Die 7000 Quadratmeter große Fläche auf der Ecke Kohlhökerstraße/Salvador-Allende-Straße war vor drei Jahren von der Deutschen Bundesbank an Evoreal verkauft worden. Einige Monate später stellte der Entwickler seine Pläne vor, die neben dem Hochhaus weitere Gebäude umfassen, die deutlich niedriger sein werden. Damals regte sich unter den Anwohnern noch kein Widerstand. Es verging ein gutes halbes Jahr, bis die Bürgerinitiative ihre Arbeit aufnahm. Seitdem tobt ein erbitterter Streit, der viel Aufmerksamkeit bekommt.

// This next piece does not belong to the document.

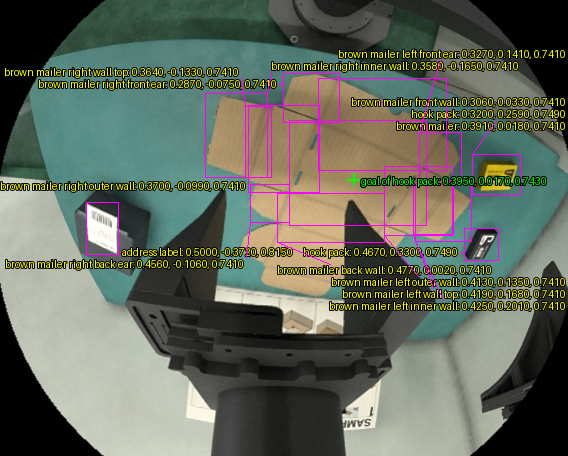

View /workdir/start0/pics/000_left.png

„Wir wussten, wohin der Hase läuft, und sind nicht überrascht“, kommentiert Initiativensprecher Ingo Kramer die Entscheidung der Koalition. Statt 160 Wohnungen würden jetzt 180 gebaut. Und aus dem einen Hochhaus würden drei, weil bei den anderen Gebäuden etwas oben drauf komme. Für Kramer steht fest: „Wir werden das nicht akzeptieren.“ Er stelle bei der Planung jede Menge Verstöße fest, gegen die Einspruch erhoben oder geklagt werden könne.

Dass SPD, Grüne und Linke in dieser Phase zum Hochhausplan ein Ergebnis präsentieren, empfindet der ehemalige Verwaltungsrichter als stillos: „Der Beirat hält eine Sondersitzung ab, lädt uns Anwohner ein, und dann ist trotzdem schon alles entschieden.“ Die Versammlung findet an diesem Dienstag um 18 Uhr im Gemeindesaal der Freien Christengemeinschaft in der Heinrichstraße statt. Evoreal wollte diesen Termin abwarten und am Montag zur neuen Entwicklung seines Projekts noch nicht Stellung nehmen.